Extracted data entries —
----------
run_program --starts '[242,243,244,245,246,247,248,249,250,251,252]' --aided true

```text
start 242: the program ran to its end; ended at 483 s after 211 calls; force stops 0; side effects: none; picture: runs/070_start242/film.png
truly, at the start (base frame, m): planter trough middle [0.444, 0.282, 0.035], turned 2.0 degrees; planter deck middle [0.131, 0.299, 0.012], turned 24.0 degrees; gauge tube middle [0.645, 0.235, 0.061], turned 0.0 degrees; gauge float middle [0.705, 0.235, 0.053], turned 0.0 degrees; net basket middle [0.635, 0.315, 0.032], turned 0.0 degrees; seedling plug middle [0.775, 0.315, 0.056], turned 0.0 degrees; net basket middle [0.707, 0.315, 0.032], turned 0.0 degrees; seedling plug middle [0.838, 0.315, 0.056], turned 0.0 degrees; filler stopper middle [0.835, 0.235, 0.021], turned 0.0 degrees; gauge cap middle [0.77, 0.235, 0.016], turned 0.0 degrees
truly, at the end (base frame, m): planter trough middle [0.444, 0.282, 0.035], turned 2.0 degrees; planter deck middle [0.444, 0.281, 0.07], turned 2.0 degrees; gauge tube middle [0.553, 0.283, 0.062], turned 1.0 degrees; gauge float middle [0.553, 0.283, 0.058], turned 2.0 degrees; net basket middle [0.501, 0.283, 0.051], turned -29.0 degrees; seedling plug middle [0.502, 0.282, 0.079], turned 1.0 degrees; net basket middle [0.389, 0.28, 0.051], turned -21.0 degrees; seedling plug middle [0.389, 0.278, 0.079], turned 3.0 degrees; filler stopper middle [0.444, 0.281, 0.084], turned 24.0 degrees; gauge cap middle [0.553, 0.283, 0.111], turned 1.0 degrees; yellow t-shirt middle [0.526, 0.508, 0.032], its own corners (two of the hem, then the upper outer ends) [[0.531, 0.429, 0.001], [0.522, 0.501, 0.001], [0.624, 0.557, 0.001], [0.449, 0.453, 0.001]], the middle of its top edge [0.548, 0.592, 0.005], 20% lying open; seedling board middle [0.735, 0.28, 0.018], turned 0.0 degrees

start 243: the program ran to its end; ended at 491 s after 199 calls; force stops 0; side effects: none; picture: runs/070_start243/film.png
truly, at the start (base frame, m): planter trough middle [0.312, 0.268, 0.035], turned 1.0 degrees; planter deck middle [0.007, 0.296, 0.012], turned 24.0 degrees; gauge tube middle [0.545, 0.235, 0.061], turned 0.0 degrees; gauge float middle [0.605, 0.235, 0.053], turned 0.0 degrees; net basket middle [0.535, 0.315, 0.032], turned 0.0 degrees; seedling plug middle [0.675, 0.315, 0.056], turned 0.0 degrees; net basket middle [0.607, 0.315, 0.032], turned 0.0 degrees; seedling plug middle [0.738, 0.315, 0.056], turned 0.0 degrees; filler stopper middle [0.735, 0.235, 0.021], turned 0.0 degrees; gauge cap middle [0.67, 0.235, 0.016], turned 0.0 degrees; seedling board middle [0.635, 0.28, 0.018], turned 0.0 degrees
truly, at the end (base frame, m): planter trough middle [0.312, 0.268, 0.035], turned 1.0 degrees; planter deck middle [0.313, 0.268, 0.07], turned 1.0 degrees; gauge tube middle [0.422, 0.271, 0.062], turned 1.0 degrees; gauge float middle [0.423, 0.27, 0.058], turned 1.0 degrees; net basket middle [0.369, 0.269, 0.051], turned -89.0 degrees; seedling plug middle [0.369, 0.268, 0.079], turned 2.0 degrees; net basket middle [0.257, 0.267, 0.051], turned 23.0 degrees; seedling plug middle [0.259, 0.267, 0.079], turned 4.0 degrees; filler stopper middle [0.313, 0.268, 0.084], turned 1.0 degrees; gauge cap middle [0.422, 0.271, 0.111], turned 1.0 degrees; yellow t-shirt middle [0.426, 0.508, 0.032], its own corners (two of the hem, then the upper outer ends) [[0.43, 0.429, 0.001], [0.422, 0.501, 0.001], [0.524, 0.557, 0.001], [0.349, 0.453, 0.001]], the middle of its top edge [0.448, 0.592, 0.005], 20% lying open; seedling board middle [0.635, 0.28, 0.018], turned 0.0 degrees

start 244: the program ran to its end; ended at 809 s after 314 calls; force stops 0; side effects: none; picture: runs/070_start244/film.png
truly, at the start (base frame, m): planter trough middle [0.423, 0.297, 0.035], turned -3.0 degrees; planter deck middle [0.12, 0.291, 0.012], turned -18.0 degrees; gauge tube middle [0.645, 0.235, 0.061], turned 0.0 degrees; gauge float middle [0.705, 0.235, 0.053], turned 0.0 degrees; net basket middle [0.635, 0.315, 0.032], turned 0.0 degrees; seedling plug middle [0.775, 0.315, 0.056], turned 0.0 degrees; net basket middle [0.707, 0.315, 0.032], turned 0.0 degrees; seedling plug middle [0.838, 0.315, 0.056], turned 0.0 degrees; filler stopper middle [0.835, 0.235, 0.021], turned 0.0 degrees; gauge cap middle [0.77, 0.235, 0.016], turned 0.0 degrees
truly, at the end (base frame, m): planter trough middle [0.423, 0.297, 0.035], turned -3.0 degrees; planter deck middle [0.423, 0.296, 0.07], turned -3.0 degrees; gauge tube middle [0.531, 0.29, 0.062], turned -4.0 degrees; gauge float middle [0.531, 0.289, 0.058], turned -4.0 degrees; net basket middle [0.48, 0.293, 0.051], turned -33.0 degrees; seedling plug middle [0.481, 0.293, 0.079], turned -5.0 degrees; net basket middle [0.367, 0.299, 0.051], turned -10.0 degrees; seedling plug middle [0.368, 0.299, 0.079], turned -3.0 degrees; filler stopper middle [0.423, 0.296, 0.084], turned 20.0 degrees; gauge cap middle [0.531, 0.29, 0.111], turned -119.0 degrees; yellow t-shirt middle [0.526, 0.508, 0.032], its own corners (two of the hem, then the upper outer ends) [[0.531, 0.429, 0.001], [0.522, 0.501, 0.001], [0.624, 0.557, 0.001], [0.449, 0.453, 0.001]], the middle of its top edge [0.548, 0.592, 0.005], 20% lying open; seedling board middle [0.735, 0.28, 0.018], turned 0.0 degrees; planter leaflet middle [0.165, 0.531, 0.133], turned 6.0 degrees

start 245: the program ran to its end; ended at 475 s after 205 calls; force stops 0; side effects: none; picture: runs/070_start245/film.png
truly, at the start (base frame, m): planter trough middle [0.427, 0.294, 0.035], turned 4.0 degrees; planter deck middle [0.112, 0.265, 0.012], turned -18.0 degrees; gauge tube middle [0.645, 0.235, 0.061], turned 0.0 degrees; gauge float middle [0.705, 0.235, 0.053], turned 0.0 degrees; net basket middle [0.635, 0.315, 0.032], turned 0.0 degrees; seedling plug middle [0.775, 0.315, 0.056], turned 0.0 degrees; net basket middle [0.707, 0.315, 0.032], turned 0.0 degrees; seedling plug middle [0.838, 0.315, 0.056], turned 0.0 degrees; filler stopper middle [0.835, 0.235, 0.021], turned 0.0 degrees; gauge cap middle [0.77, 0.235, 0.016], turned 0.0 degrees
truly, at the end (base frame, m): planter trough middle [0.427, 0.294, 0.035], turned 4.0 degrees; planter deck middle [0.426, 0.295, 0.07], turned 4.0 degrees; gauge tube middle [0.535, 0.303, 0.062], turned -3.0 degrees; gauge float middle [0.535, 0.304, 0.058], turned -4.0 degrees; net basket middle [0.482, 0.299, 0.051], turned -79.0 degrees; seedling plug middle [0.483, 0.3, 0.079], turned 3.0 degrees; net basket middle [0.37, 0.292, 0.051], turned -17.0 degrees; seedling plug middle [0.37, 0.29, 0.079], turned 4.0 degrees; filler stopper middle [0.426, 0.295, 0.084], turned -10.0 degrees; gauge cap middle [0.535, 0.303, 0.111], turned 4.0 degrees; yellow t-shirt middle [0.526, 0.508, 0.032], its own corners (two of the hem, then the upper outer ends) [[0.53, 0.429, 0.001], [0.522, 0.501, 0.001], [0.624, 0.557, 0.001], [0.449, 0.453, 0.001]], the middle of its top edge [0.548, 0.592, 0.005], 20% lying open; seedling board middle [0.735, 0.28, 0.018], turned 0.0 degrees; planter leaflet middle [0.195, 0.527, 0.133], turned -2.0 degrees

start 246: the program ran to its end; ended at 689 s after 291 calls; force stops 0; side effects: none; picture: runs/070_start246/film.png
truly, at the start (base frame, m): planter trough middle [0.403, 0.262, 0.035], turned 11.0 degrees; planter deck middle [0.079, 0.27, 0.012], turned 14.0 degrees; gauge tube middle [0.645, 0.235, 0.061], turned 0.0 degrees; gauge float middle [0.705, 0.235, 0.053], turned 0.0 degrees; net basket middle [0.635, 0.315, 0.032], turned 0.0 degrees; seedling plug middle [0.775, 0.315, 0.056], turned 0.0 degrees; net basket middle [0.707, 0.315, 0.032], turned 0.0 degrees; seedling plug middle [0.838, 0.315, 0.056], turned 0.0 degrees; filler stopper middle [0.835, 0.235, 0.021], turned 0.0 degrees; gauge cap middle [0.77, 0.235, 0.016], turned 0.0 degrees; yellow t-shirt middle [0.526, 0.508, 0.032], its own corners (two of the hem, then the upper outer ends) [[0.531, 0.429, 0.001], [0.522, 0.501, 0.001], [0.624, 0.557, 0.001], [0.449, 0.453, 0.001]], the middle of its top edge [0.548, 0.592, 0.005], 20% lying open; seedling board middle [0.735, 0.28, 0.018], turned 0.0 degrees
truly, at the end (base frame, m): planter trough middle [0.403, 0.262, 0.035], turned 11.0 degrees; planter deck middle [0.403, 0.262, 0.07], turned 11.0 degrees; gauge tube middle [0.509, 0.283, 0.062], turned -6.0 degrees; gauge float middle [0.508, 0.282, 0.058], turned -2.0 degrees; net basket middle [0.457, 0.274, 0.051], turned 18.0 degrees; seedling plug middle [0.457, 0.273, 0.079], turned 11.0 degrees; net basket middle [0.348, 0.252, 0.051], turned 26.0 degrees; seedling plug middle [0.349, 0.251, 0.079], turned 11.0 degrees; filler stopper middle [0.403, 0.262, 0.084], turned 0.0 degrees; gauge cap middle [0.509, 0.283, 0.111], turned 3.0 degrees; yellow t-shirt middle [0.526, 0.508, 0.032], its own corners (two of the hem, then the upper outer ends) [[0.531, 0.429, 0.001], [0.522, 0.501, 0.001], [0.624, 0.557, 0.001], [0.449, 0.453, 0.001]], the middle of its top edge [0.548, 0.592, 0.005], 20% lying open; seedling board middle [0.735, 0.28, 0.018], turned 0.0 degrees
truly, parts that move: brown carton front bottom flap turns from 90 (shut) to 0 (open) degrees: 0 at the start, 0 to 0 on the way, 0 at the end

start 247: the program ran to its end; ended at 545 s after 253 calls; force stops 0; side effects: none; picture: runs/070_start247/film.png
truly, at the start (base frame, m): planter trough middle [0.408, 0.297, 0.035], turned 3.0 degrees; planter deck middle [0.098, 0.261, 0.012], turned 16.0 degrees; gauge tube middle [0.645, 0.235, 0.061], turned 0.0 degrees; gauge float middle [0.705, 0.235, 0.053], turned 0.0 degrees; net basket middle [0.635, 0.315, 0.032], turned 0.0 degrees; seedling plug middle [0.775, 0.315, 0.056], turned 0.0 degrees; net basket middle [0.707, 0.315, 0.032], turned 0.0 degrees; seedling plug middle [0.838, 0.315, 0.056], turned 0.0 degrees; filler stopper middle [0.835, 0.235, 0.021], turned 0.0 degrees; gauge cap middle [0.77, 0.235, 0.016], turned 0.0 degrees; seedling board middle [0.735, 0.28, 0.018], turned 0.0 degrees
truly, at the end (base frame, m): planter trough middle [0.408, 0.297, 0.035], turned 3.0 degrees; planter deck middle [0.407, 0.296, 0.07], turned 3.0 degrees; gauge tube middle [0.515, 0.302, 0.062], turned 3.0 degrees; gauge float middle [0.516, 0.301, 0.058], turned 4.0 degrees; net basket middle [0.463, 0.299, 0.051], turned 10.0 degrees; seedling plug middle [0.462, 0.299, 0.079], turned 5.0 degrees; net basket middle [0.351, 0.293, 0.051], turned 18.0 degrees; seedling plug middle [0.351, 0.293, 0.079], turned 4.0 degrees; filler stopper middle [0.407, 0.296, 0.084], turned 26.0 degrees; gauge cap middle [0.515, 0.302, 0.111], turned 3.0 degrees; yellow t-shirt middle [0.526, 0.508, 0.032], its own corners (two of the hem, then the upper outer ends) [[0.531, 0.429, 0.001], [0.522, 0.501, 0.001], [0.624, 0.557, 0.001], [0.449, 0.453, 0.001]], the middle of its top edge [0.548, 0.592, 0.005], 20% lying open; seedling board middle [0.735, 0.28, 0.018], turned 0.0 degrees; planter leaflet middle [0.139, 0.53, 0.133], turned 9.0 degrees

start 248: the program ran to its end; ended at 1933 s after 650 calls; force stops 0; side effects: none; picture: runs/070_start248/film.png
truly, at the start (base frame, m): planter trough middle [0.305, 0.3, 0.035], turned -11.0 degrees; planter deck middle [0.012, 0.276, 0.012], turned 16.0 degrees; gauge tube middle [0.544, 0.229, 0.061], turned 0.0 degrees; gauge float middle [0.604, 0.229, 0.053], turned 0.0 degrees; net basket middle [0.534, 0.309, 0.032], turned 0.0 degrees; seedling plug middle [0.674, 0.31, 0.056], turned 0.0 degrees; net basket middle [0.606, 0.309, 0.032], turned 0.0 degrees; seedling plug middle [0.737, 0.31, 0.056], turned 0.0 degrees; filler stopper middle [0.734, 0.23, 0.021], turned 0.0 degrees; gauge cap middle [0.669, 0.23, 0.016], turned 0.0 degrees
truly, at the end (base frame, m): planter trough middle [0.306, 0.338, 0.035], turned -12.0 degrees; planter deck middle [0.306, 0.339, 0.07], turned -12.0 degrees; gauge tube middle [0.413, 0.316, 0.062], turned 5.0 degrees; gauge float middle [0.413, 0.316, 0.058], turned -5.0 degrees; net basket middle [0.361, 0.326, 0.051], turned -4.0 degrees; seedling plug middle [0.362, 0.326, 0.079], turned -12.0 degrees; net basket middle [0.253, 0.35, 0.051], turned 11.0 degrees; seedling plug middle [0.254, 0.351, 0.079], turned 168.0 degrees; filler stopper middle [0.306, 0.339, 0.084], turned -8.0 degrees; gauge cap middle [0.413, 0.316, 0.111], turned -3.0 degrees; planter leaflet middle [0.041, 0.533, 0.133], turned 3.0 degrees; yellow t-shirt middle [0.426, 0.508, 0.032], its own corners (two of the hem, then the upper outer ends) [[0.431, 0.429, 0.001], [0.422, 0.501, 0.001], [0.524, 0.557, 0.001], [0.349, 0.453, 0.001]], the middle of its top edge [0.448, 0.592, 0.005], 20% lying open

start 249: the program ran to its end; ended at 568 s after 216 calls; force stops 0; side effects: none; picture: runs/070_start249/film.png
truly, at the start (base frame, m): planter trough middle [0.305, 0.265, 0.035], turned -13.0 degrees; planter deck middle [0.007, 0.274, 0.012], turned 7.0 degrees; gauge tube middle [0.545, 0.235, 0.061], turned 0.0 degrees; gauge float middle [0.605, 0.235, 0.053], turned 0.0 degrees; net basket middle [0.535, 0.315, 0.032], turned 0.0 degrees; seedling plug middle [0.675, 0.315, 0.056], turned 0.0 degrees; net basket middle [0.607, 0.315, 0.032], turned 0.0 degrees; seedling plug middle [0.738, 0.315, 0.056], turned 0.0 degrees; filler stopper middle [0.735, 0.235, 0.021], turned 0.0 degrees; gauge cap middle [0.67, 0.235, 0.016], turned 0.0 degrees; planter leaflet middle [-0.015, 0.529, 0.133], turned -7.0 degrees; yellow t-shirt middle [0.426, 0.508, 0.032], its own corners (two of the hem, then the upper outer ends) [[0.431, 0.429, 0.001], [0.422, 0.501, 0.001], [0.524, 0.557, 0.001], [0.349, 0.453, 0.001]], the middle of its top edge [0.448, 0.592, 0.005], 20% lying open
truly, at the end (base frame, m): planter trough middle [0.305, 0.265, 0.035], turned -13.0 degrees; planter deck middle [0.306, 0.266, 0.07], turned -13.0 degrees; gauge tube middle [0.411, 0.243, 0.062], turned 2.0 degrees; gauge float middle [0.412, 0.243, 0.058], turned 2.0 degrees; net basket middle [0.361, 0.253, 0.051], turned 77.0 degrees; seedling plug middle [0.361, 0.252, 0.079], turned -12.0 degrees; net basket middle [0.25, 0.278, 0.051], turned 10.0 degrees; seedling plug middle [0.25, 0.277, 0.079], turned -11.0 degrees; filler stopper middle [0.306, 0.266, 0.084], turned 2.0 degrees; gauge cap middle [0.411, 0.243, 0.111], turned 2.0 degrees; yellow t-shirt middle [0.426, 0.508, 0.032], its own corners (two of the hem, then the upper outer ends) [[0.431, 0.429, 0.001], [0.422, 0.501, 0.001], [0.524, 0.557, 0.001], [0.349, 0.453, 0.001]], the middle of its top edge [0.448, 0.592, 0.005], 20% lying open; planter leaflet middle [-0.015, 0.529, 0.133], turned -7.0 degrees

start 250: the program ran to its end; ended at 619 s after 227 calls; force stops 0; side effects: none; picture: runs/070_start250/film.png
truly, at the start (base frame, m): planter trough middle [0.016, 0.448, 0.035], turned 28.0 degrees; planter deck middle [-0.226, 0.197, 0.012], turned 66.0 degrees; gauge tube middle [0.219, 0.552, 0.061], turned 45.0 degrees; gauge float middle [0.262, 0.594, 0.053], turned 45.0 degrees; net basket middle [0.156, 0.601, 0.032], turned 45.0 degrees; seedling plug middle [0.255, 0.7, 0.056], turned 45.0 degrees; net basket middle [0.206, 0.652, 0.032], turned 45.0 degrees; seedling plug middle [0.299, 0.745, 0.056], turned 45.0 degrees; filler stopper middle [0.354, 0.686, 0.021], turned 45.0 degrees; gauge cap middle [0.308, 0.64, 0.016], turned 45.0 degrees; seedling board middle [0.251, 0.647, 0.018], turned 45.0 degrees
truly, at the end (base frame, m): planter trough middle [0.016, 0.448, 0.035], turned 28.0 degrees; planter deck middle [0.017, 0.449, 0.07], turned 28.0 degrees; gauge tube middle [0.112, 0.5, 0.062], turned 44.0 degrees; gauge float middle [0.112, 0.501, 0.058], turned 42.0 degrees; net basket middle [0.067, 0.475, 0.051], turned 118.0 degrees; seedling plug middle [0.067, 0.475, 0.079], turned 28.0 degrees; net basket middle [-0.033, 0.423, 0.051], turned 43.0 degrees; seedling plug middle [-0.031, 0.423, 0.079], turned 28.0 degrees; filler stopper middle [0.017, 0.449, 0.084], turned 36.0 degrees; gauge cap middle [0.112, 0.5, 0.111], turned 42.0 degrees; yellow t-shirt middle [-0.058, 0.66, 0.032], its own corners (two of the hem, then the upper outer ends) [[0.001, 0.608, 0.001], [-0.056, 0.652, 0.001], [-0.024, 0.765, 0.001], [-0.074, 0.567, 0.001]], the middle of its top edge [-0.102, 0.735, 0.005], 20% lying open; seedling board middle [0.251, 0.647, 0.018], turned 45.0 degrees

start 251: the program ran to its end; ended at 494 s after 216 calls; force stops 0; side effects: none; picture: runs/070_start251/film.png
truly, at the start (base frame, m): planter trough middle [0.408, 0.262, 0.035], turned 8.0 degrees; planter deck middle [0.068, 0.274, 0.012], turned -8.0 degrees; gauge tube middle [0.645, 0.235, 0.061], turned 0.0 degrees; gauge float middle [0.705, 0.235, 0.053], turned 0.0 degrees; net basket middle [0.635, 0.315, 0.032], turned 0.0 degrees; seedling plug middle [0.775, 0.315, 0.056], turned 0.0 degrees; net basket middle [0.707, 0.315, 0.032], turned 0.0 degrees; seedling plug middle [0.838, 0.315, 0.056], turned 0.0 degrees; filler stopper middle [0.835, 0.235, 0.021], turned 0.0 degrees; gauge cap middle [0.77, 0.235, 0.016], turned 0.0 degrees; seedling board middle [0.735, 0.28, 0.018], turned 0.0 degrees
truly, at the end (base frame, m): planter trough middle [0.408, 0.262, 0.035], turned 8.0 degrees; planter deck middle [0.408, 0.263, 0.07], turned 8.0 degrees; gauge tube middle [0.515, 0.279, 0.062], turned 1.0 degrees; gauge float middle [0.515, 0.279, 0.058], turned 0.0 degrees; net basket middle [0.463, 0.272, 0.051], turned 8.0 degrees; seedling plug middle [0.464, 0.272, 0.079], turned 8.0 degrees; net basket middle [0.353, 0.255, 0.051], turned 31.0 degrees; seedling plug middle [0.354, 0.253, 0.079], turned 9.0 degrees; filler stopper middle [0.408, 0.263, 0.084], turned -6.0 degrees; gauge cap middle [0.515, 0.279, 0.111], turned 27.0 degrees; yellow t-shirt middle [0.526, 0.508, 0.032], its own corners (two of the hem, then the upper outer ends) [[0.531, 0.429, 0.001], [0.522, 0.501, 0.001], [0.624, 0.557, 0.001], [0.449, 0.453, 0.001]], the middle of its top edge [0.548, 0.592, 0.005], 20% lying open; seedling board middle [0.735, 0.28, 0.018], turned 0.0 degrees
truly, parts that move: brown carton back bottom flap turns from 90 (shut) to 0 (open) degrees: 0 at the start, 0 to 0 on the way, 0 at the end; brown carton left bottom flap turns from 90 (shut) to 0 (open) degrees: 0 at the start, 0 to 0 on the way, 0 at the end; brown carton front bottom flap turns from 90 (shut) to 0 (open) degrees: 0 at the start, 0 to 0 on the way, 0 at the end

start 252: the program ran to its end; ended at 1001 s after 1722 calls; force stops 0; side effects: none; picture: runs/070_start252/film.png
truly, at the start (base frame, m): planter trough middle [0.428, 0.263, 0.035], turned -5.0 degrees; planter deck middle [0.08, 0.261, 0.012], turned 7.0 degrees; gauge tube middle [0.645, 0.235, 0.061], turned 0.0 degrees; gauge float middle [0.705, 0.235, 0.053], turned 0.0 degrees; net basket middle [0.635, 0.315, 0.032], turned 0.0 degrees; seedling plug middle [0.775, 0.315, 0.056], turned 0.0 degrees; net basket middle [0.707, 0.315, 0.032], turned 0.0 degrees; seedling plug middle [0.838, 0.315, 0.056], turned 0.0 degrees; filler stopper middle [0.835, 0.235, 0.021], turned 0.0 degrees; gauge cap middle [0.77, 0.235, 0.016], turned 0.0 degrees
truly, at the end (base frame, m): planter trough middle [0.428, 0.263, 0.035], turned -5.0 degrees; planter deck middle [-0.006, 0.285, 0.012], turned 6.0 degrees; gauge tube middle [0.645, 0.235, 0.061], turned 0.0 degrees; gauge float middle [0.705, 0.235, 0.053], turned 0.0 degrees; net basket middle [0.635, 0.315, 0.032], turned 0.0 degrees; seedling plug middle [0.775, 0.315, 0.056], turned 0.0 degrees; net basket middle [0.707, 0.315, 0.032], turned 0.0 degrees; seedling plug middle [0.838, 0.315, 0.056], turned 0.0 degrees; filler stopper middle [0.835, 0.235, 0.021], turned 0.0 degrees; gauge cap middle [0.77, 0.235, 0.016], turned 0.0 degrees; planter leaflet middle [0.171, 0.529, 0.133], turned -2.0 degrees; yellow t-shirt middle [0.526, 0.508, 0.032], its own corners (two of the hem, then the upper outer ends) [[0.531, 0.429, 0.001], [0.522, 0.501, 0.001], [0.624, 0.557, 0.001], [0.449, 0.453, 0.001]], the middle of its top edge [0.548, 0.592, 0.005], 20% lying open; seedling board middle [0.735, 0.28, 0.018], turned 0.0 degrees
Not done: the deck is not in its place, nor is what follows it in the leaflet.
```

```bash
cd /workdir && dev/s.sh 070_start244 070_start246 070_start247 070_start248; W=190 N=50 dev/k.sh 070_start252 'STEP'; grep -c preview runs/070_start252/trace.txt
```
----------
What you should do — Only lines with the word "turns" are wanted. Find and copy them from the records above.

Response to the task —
truly, parts that move: brown carton front bottom flap turns from 90 (shut) to 0 (open) degrees: 0 at the start, 0 to 0 on the way, 0 at the end
truly, parts that move: brown carton back bottom flap turns from 90 (shut) to 0 (open) degrees: 0 at the start, 0 to 0 on the way, 0 at the end; brown carton left bottom flap turns from 90 (shut) to 0 (open) degrees: 0 at the start, 0 to 0 on the way, 0 at the end; brown carton front bottom flap turns from 90 (shut) to 0 (open) degrees: 0 at the start, 0 to 0 on the way, 0 at the end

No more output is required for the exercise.